3 oktober 2007

Bunta ブンタ

I am not a great animal lover. Despite being surrounded by cats, guinea-pigs, parakeets and a dog during childhood, I have never developed a real interest in the alive, but non-human creatures around me. My parents' dog, Sjors, does not even really greet me anymore when he sees me. And I have never truly cared.

But something is different now. I find myself struck with this feeling of sympathy for my hostfamily's dog, Bunta. This young Golden Retriever lives in this house, in the middle of Tokyo, where there is no place for him to run around freely or pee freely to designate his territory. He is walked two times a day and when it rains he gets put on a red raincoat. His trainer comes to our house eleven times a month for the first six months of his life to make this animal adapt to life in Tokyo.
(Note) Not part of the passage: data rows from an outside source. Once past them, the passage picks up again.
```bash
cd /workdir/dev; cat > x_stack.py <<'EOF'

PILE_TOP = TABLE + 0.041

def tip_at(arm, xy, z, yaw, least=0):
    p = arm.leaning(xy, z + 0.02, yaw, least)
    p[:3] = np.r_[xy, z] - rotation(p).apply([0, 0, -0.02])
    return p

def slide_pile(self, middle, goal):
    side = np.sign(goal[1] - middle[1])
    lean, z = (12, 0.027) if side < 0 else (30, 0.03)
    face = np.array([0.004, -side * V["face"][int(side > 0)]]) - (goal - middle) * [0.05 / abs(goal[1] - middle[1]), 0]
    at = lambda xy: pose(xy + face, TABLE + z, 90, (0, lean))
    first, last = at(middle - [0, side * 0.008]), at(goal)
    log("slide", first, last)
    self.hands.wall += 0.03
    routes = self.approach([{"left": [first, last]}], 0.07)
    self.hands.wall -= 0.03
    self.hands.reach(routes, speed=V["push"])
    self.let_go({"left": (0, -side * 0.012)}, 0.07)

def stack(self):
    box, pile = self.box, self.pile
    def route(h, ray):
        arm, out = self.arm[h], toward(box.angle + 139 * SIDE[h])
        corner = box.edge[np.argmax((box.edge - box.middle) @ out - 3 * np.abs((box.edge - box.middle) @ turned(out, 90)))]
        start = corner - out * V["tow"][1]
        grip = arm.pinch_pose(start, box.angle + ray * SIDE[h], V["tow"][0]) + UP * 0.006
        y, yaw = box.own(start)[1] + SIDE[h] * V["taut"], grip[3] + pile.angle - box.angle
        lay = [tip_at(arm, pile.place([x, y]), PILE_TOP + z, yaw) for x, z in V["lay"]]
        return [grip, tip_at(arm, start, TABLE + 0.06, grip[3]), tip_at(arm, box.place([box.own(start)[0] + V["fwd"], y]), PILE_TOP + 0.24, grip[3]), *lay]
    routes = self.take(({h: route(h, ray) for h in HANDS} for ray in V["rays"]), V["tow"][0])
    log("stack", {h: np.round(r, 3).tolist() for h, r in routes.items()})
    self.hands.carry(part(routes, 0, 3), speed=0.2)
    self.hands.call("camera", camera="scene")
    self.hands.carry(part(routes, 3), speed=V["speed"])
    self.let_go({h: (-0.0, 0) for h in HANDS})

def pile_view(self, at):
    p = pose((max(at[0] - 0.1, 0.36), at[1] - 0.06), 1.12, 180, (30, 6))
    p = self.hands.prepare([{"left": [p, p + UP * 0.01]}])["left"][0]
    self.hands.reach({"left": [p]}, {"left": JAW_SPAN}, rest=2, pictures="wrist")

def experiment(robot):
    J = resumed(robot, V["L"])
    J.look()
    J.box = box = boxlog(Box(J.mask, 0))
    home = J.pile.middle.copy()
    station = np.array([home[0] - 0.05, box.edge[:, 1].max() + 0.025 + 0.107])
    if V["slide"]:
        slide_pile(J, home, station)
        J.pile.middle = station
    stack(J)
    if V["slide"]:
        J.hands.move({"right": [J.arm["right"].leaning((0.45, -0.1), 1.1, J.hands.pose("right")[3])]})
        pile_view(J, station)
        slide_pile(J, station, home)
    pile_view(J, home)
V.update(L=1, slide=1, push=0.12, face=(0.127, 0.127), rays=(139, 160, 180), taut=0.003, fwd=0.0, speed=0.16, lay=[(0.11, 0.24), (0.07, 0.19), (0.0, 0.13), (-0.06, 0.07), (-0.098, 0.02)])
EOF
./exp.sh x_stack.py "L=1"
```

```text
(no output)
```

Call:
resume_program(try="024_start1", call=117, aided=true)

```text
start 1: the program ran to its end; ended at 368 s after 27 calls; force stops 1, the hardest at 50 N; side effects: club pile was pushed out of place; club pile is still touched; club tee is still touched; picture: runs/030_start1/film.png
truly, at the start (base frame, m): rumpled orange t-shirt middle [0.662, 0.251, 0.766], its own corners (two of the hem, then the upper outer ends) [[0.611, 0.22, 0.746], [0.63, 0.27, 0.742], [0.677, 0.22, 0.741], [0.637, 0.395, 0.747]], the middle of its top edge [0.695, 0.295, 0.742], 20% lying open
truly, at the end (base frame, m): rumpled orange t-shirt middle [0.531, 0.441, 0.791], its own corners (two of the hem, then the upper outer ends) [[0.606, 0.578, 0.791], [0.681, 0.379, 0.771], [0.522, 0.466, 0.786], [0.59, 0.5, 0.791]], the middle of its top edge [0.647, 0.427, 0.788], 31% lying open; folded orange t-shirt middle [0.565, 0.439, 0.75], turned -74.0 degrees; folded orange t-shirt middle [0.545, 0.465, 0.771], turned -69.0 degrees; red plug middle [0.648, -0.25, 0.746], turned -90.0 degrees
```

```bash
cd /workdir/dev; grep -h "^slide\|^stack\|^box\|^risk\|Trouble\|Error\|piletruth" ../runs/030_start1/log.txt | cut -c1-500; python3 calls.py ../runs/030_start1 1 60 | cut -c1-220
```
Somehow I do not buy my hostdad's explanation that dogs are happy being subjected to humans, not in this situation. So, over the past weeks I have been lobbying to get Bunta something soft to sleep on, I have made soft objections to the raincoat and I feel a constant urge to break the strict regime the dog is subjected to. Only to realize next, that this dog is not my dog, and that I should keep quiet.

But yesterday Bunta was suddenly a lot less naughty as he normally is. The constantly rising and falling temperatures here must have taken their toll on his body. So, now he finally got the blanket to sleep on. And I am worried, really worried. So worried that I have just allowed Bunta to have a nap on my bed (on that blanket he was given yesterday though), something he has been nagging me to allow for the past weeks. Finally giving him what he wants, I feel better and a bit guilty as my hostparents will probably disagree.

Bunta politely lies down for 10 minutes, then jumps off, and returns to his usual spot, in front of the door, waiting for my hostmum to come home.